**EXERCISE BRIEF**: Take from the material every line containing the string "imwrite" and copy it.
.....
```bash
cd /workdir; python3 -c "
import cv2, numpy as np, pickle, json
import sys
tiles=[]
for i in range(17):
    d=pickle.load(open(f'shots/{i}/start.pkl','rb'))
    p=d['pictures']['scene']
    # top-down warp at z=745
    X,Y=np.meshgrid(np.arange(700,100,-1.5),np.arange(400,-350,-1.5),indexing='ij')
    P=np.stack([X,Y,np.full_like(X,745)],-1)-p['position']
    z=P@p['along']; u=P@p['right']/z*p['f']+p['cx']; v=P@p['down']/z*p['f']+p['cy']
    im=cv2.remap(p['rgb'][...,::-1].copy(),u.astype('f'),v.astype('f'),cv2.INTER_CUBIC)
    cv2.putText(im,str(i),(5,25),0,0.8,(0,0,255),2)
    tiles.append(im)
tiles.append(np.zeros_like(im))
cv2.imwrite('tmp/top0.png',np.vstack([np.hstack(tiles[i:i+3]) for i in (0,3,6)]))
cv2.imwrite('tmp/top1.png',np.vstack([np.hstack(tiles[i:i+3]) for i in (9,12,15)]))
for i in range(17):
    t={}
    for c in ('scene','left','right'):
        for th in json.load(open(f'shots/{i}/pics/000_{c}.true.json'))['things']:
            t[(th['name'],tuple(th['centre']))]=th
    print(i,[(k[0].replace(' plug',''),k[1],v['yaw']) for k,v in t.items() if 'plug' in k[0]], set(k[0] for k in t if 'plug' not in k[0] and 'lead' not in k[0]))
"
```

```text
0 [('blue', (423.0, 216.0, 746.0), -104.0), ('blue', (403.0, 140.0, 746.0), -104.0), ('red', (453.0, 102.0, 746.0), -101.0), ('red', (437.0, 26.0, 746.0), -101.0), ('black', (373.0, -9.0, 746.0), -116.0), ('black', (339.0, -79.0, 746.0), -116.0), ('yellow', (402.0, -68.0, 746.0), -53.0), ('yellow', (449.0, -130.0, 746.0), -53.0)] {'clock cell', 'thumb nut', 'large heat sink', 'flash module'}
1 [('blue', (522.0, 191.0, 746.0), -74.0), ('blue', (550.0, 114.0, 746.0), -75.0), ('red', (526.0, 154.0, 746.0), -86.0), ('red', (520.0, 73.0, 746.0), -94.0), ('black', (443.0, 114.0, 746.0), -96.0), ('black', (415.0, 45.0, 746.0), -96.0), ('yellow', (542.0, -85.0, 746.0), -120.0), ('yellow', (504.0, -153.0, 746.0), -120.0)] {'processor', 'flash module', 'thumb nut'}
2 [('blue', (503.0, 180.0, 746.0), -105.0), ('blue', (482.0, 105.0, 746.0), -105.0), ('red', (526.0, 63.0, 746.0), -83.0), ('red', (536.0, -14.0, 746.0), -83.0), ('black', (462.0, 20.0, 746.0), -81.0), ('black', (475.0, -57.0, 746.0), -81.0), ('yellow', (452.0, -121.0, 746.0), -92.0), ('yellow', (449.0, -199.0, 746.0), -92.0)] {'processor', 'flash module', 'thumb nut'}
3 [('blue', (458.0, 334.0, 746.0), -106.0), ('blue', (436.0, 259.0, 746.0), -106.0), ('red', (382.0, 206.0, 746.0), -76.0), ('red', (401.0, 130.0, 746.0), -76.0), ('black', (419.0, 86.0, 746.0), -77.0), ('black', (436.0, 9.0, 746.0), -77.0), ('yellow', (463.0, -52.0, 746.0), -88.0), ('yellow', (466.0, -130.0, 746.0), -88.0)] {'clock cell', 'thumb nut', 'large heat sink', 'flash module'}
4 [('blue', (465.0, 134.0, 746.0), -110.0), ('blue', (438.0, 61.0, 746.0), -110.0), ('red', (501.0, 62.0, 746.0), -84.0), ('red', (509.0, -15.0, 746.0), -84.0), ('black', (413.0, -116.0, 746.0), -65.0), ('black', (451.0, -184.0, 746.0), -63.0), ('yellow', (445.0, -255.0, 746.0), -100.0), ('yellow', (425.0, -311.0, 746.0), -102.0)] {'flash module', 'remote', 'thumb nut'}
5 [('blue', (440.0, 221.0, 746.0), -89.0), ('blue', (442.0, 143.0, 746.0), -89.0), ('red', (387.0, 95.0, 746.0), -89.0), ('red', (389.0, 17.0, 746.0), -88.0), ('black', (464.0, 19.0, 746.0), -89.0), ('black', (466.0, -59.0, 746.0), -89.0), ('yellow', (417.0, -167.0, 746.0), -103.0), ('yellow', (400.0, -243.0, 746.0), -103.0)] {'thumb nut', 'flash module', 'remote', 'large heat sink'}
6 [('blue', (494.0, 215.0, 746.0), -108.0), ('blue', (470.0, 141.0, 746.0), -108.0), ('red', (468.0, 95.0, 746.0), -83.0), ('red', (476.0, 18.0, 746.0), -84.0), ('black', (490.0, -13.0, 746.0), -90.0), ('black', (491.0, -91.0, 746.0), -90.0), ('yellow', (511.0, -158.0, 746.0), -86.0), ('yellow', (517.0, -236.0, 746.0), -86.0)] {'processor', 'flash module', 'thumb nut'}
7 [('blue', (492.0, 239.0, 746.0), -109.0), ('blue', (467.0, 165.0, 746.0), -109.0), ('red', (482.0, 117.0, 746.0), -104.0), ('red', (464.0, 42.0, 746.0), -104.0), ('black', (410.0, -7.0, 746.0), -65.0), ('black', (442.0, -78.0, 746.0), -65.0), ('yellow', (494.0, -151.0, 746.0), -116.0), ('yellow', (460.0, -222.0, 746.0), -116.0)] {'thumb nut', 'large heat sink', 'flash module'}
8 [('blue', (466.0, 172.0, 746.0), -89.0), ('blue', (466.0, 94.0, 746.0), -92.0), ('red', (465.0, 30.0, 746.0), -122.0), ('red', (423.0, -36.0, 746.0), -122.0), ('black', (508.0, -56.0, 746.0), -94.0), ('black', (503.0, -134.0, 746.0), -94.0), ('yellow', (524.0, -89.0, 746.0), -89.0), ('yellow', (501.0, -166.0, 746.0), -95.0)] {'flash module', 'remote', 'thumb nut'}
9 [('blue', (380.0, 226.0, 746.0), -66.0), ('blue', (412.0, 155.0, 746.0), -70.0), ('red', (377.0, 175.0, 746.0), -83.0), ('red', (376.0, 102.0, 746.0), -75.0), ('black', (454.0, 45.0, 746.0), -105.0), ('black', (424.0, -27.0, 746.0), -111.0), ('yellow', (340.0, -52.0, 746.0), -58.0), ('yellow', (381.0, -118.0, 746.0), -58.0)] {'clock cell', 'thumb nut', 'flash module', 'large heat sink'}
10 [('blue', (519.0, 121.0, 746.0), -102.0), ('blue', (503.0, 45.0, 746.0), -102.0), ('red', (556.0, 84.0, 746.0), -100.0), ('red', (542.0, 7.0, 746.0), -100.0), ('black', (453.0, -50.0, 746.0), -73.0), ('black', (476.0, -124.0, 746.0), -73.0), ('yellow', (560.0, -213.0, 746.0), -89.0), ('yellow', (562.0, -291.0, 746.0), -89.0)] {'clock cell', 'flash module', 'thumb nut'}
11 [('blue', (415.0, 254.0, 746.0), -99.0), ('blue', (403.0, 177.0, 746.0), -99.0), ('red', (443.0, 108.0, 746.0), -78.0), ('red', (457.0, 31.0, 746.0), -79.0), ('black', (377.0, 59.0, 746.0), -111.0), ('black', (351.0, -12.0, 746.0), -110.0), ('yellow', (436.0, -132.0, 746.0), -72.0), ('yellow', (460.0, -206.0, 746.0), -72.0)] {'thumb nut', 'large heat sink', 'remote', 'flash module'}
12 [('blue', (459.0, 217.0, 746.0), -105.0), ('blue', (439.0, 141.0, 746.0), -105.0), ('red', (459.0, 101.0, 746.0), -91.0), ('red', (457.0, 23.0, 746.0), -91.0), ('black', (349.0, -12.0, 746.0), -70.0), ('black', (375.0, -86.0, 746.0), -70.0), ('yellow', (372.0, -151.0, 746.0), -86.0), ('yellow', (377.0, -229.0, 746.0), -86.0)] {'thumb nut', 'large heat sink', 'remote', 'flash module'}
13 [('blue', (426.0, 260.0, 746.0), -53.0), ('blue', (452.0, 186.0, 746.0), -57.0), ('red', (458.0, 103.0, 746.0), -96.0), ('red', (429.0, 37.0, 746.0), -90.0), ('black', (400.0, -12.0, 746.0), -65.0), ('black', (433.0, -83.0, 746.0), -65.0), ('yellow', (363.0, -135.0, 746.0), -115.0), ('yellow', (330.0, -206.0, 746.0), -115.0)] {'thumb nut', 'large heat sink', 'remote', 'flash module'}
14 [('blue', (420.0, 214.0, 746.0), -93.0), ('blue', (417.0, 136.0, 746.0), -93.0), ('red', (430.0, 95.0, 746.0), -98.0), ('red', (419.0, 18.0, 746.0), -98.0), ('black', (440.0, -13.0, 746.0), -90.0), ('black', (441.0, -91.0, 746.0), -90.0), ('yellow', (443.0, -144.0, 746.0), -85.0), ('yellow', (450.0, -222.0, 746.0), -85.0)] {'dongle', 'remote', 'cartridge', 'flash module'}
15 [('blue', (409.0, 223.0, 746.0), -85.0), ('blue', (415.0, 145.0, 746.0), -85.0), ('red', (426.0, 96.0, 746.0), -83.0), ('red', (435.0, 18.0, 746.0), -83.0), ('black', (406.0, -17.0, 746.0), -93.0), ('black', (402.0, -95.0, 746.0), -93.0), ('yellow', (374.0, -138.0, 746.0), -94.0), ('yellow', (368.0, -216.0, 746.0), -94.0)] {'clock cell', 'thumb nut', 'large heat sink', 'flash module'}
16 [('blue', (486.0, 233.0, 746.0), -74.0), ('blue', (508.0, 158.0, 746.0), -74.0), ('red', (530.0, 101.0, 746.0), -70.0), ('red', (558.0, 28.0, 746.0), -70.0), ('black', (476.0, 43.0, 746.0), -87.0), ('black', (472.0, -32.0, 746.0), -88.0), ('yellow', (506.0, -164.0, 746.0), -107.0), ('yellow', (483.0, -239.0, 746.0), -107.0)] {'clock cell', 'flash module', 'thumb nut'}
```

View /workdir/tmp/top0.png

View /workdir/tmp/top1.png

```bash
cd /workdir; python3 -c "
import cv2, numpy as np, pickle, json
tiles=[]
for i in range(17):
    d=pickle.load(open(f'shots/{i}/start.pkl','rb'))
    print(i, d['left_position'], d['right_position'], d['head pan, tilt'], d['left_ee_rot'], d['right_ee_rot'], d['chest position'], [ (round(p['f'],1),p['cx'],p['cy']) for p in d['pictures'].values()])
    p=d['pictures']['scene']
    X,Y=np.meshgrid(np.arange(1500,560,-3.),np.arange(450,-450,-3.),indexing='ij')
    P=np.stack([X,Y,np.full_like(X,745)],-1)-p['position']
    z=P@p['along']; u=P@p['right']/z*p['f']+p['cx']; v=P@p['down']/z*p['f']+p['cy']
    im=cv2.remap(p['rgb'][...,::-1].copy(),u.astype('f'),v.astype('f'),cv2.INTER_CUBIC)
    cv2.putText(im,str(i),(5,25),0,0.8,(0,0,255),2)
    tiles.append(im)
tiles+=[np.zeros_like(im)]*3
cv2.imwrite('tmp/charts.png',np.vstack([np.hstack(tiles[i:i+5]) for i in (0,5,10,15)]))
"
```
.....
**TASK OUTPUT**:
cv2.imwrite('tmp/top0.png',np.vstack([np.hstack(tiles[i:i+3]) for i in (0,3,6)]))
cv2.imwrite('tmp/top1.png',np.vstack([np.hstack(tiles[i:i+3]) for i in (9,12,15)]))
cv2.imwrite('tmp/charts.png',np.vstack([np.hstack(tiles[i:i+5]) for i in (0,5,10,15)]))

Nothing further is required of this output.